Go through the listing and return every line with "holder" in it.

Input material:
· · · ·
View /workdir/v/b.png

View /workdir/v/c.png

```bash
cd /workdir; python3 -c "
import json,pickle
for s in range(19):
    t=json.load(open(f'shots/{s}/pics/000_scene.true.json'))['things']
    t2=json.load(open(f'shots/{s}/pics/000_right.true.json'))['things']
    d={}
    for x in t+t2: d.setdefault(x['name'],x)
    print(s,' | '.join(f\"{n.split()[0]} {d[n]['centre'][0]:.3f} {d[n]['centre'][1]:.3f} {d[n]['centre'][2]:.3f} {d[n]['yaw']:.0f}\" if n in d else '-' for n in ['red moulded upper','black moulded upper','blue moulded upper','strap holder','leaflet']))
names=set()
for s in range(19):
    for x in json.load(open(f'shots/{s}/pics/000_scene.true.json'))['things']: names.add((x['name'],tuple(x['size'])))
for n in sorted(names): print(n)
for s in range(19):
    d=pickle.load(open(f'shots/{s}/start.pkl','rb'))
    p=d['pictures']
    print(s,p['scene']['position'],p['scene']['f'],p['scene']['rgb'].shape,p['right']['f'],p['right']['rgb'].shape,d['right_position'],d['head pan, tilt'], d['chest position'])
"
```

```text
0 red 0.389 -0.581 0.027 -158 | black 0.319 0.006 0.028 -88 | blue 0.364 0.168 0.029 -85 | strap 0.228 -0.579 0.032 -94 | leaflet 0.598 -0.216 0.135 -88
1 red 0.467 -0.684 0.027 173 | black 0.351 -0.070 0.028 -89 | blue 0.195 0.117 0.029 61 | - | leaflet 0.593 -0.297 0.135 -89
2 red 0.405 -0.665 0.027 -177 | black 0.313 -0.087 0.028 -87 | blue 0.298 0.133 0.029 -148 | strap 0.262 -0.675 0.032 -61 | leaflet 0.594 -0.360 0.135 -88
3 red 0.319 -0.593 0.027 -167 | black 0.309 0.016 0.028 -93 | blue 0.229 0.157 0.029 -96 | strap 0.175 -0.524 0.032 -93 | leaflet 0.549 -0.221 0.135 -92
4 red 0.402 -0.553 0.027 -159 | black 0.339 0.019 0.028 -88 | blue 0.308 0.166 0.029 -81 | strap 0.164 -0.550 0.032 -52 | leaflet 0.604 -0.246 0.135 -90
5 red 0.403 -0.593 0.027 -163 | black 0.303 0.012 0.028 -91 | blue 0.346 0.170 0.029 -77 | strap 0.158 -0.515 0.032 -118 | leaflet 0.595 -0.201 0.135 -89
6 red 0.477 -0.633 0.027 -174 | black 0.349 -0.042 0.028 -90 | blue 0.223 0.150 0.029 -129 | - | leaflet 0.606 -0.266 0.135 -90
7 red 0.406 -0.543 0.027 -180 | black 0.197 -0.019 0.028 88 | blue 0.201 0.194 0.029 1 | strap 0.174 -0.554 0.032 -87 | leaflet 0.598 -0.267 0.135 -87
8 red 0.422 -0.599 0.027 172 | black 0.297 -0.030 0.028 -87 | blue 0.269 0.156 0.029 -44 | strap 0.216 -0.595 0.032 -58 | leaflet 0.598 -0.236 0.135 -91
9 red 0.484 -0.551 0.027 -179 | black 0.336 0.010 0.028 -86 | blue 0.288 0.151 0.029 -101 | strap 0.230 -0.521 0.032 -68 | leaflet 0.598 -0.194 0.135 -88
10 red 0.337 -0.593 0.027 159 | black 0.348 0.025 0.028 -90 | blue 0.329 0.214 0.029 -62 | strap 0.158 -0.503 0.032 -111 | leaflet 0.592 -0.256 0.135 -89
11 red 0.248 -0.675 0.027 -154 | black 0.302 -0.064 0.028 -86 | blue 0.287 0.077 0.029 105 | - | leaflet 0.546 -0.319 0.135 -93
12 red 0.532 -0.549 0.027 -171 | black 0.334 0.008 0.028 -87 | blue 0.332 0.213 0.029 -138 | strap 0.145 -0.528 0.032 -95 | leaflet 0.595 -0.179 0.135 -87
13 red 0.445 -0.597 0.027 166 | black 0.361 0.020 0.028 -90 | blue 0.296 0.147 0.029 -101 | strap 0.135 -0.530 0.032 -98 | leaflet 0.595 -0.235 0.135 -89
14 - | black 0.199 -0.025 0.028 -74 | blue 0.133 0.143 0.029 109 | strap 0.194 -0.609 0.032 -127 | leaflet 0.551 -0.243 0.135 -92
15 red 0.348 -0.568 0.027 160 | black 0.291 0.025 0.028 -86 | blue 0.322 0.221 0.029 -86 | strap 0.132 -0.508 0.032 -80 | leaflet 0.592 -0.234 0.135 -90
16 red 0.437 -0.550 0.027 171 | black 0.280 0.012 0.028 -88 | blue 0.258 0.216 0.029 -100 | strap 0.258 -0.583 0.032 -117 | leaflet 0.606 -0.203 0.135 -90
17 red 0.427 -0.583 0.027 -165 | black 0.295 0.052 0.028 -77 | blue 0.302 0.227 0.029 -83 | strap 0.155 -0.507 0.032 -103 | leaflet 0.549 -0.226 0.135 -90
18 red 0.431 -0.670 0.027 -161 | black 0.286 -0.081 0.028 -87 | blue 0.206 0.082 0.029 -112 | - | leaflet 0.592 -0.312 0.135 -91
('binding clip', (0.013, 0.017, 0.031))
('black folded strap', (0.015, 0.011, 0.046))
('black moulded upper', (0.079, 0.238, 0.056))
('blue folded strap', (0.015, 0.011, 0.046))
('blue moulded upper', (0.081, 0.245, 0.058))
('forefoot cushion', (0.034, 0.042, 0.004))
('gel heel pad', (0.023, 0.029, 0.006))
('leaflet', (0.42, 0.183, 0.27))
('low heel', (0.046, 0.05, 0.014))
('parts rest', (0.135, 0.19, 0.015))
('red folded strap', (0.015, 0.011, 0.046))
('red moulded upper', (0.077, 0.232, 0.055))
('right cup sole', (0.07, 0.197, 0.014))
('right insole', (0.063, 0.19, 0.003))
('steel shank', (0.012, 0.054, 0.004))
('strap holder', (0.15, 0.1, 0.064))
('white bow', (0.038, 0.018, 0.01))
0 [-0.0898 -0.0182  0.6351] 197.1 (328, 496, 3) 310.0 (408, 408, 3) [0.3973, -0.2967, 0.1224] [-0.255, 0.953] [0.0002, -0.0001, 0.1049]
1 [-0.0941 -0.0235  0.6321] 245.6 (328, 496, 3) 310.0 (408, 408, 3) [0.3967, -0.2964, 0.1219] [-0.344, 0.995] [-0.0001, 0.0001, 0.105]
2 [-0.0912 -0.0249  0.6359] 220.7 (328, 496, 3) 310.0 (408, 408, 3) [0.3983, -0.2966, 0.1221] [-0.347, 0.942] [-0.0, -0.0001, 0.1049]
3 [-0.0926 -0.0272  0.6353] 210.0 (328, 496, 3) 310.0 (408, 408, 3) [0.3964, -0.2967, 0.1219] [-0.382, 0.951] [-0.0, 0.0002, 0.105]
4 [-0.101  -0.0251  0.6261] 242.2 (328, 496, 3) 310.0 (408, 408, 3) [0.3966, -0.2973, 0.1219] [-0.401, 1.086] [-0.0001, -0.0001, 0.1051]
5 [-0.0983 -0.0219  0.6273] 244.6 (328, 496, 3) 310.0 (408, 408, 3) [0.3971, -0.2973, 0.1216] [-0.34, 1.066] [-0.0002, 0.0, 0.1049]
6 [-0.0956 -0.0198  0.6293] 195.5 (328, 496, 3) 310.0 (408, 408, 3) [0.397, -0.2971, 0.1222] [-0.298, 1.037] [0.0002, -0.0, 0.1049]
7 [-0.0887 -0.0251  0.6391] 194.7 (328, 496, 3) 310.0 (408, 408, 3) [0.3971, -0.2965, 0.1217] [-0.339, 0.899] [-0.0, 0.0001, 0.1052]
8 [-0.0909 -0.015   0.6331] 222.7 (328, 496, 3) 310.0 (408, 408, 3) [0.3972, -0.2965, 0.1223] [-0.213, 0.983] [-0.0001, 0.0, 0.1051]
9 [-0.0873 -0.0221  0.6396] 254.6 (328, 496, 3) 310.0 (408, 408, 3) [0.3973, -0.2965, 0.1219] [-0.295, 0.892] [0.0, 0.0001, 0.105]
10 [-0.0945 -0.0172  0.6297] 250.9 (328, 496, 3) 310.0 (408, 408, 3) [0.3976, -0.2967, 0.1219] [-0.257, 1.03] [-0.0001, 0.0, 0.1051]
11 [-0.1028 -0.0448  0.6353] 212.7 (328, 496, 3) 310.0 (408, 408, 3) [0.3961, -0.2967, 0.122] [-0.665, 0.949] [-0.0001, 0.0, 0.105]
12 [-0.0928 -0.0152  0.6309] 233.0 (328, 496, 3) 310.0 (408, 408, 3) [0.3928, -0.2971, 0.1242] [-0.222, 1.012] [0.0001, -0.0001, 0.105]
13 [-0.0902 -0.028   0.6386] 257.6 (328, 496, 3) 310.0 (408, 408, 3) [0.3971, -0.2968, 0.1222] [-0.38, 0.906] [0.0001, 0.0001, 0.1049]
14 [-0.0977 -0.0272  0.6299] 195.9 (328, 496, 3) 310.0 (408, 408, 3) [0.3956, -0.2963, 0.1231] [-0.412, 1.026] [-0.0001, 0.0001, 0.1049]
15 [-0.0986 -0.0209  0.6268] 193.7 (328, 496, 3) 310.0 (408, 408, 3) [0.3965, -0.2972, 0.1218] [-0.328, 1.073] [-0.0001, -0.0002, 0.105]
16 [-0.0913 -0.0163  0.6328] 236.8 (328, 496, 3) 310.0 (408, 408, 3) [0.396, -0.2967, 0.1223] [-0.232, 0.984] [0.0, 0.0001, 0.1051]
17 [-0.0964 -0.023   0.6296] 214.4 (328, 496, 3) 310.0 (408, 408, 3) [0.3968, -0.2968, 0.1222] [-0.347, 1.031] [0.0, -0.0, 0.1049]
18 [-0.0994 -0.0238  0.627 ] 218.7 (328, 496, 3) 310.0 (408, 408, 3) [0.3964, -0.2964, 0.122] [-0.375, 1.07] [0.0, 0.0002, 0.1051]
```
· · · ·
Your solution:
    print(s,' | '.join(f\"{n.split()[0]} {d[n]['centre'][0]:.3f} {d[n]['centre'][1]:.3f} {d[n]['centre'][2]:.3f} {d[n]['yaw']:.0f}\" if n in d else '-' for n in ['red moulded upper','black moulded upper','blue moulded upper','strap holder','leaflet']))
('strap holder', (0.15, 0.1, 0.064))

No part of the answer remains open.